Wow that's a mouth full:uhoh:

Did you engineer food like GMO? or by the definition of Ag Engineering?

Definition of agricultural engineering. : the branch of engineering that deals with the design of farm machinery, the location and planning of farm structures, farm drainage, soil management and erosion control, water supply and irrigation, rural electrification, and the processing of farm products.

Use of rice for cleaning brass is not a new idea which has been around for a long time along with other things.
 
I have tried lots of stuff over the years including rice and the biggest disaster, kitty litter.

Still have one tumbler with walnut and the other with corn cob and one with the only "new" method I tried that worked well enough for me, stainless steel pins.
 
Wet in stainless steel pins for my large rifle brass.
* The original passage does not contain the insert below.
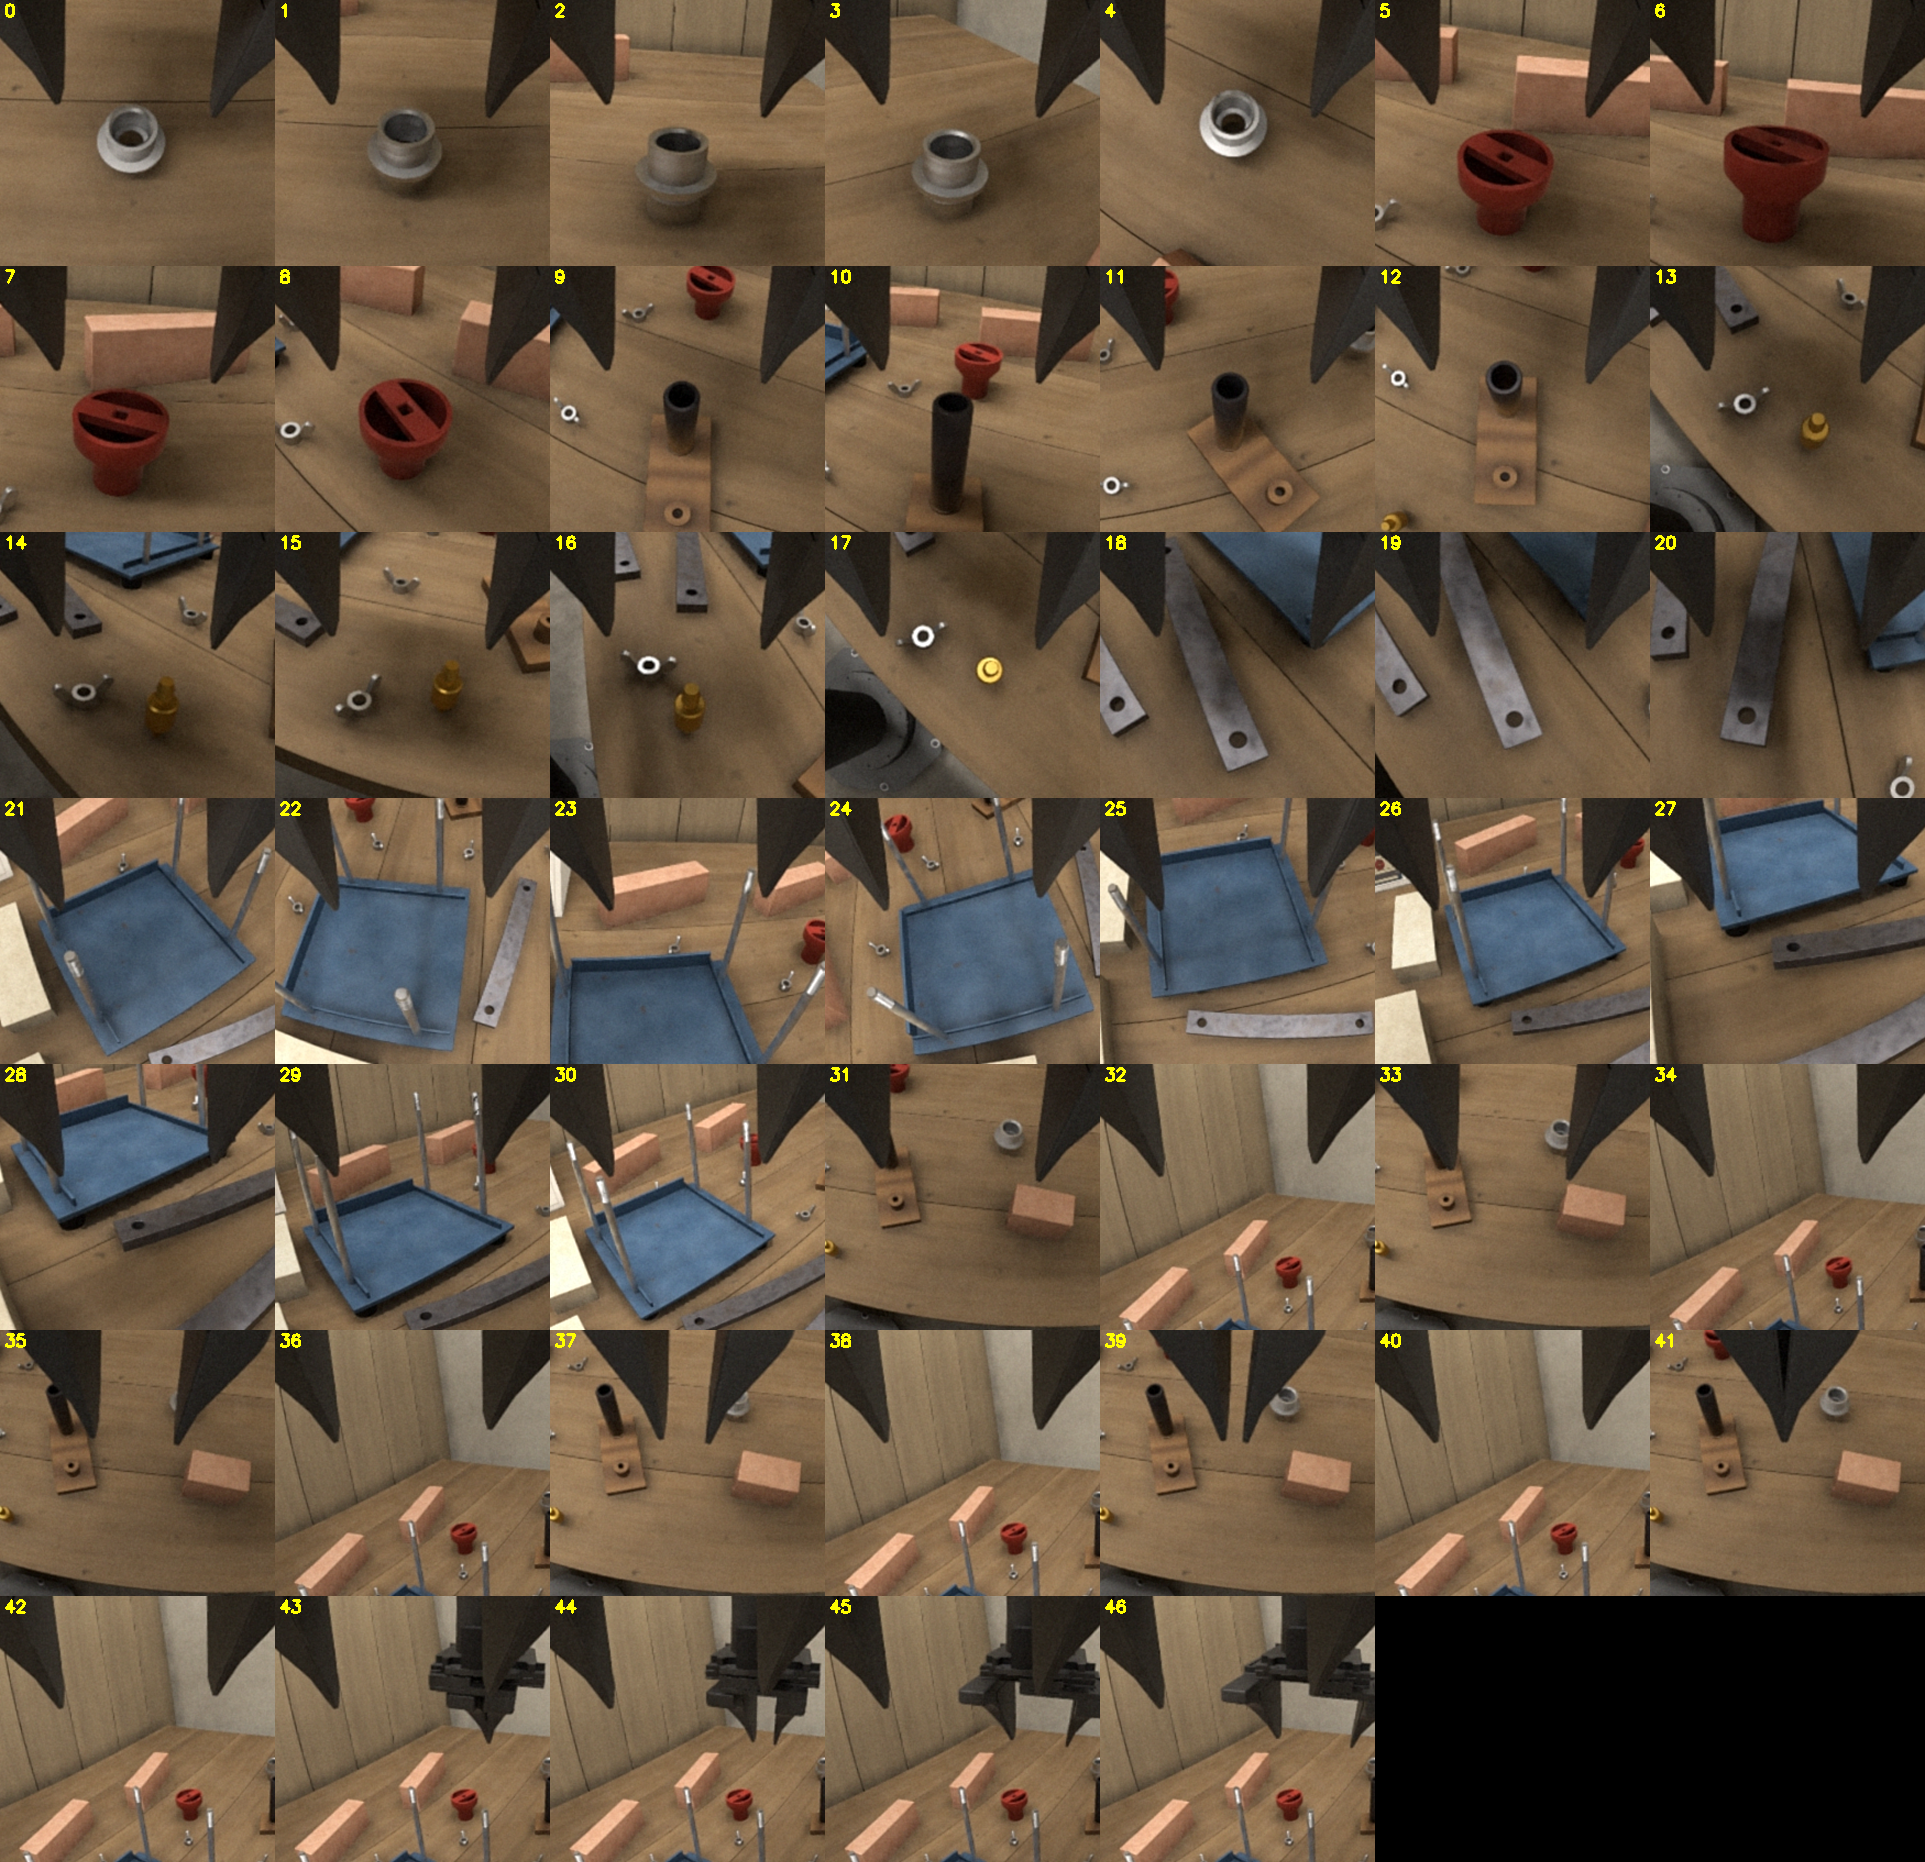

Sonic then corn cob for everything else. I always have 10's of thousands of empty cases on hand ready to load if needed. I take my time, do it right, and don't try to cut corners. The use of water in my cleaning methods extends the life of my media but there is a trade off in time consumed. You know, I do what I do because I enjoy doing it. That is all.
 
I have never used Rice and do I not ever plan to do so, but I must say, that Rice seems to me to be the perfect size media to stick in those little Primer Holes. That would be highly aggravating!
 
For those of you who want to superficially comment about the use of rice as a tumbling media, please note that my first academic degree was in Agricultural Engineering so I will vigorously defend against those who post irreverent and irrelevant remarks regarding Okran's posting without citing to appropriate legal or judiciary authority.
Huh? WGaF...
 
Perhaps this should go in the "advanced.cleaning brass"section of the forum?:rolleyes:

Sure tumble some brass OVERNIGHT in about anything it may come out clean.

I prefer Grits to regular corn cob:rolleyes:

Rather than use rice for tumbling perhaps send it to so poor starving people in the Country, they may prefer it over ground corn cob or walnut.

Do a Google search for cleaning brass with rice.

About 396,000 results (0.31 seconds)
 
That's only true if you are using commercial rice that has been polished so that is has lost its husk and bran. If you had read my earlier post you would have seen that rice with its husk and endosperm intact would have made a good tumbling median.
I guess my eyes are not seeing what you see. In the OP that rice sure does look smooth and polished, not what you are talking about.

For those of you who want to superficially comment about the use of rice as a tumbling media, please note that my first academic degree was in Agricultural Engineering so I will vigorously defend against those who post irreverent and irrelevant remarks regarding Okran's posting without citing to appropriate legal or judiciary authority.
I guess it's my uneducated non-engineer eyes that are not seeing what you see. I guess I should me have stayed in school longer so I could tell the difference in rice types from a picture even though it looks smooth. Silly me! :p
 
For those of you who want to superficially comment about the use of rice as a tumbling media, please note that my first academic degree was in Agricultural Engineering so I will vigorously defend against those who post irreverent and irrelevant remarks regarding Okran's posting without citing to appropriate legal or judiciary authority.
:what: You feelin' OK?
 
Did you engineer food like GMO? or by the definition of Ag Engineering?

No GMO food. That really falls into the realm of biology.

The definition you cited is what I was originally trained to do. I went on from there to acquire additional training before eventually taking up practice as a forensic engineer evaluating how and why things don't work as expected.
 
I guess I should me have stayed in school longer so I could tell the difference in rice types from a picture even though it looks smooth. Silly me!

The rice in the picture is commercial, polished white rice and is comparatively smooth. In posts #3 and #10, I pointed out that less processed rice with the bran would do an even better job.